Bedford Downs Management Corp. v. State Harness Racing Commission

*1076DISSENTING OPINION BY

President Judge COLINS.

I respectfully dissent from the decision as to Valley View Downs and would vacate and remand, both applications. I agree with Valley View Downs that the Harness Racing Commission’s decision with respect to its license application was impermissibly based on track and facilities standards not known to the applicant. The Commission’s denial of the Valley View’s license is inconsistent with its acceptance and approval of the same size track at the Chester Downs, and its characterization of Valley View’s 5/8-mile track as inconsistent with the best interests of racing and as unsafe for horses creates an impression of arbitrary and capricious decision making based on pretextual findings. The Commission’s handling of both applications creates an appearance of impropriety.
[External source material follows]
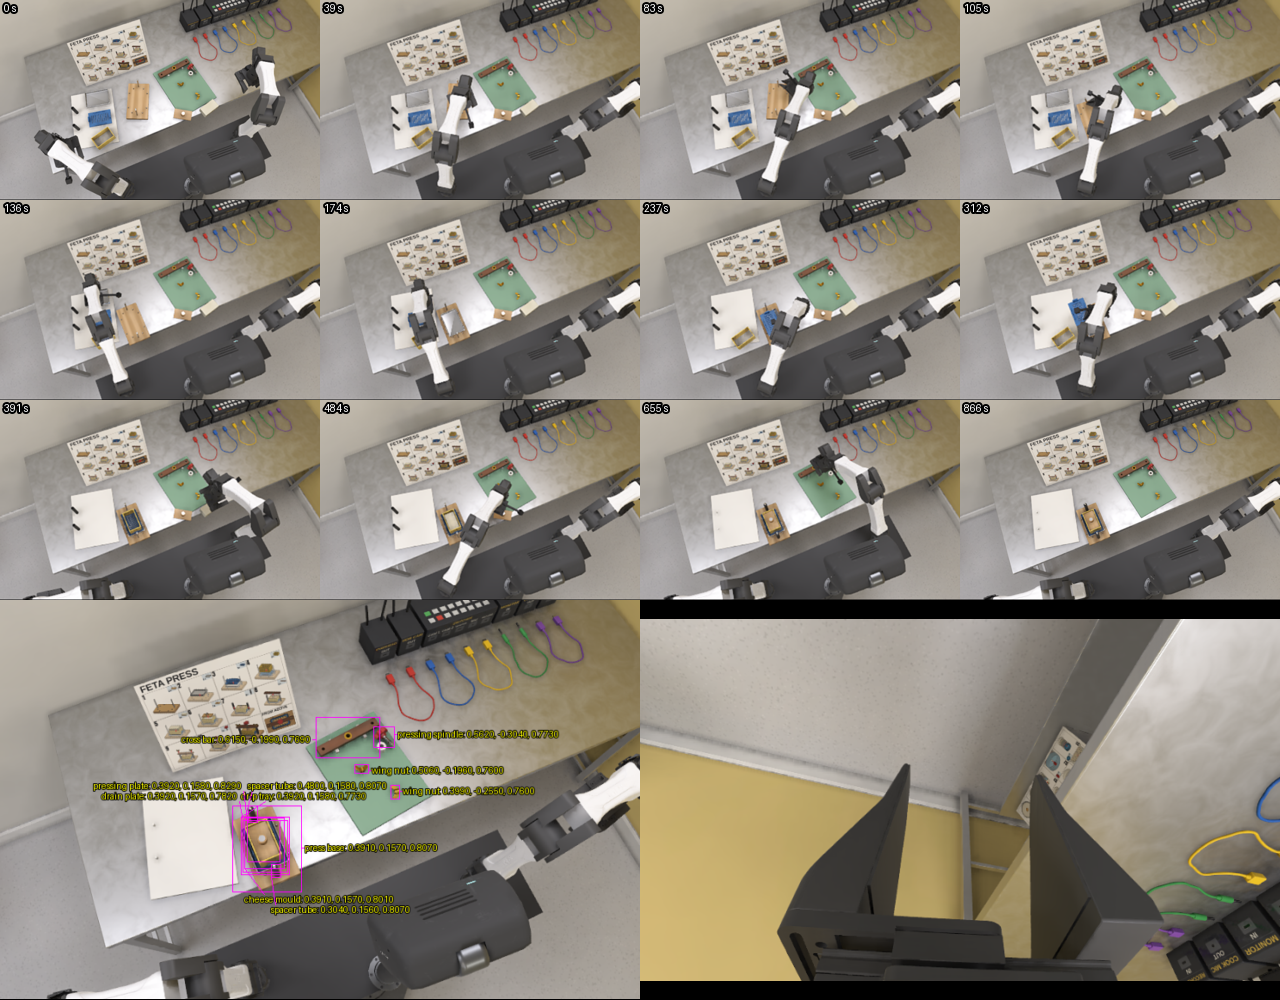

At the time Valley View Downs filed its application, two licenses were available with five applicants, including Chester Downs, but not including Bedford Downs. The Commission ruled on the Chester Downs application seven months after it was filed without comparison to the other pending applicants, then issued a policy statement changing the review process with the effect of subjecting Valley View’s pending application to competition and comparison with other applicants, including Bedford Downs, which had yet to file an application, for the one remaining license. Given the influence of the potential gaming license that would inure to the successful licensee, the Commission’s denial of Valley View’s license appears to be based less on the criteria set forth in the Reform Act and more on its own subjective evaluation of which applicant(s) will best serve the public interest, convenience, and necessity, an arguably vague standard that leads to the kind of arbitrary decision making that occurred with respect to Valley View’s license application.

Further, by remanding one matter and not the other this Court is creating the impression that it is, defacto, awarding the fifth and final harness racing license. Since the possession of the fifth and final harness racing license is predicate to the award of a casino gaming license the ramification of this Court’s actions goes well beyond a mere remand. Licensing decisions such as the instant controversy should be left exclusively to the Boards and Commissions created by the Legislature for the award of such licenses.

I would remand both matters with instructions that the Commission remedy the previous errors that resulted in the denial of due process for both applicants, and that new hearings be held with appropriate procedural and substantive due process.

Judge McGINLEY joins in this dissent.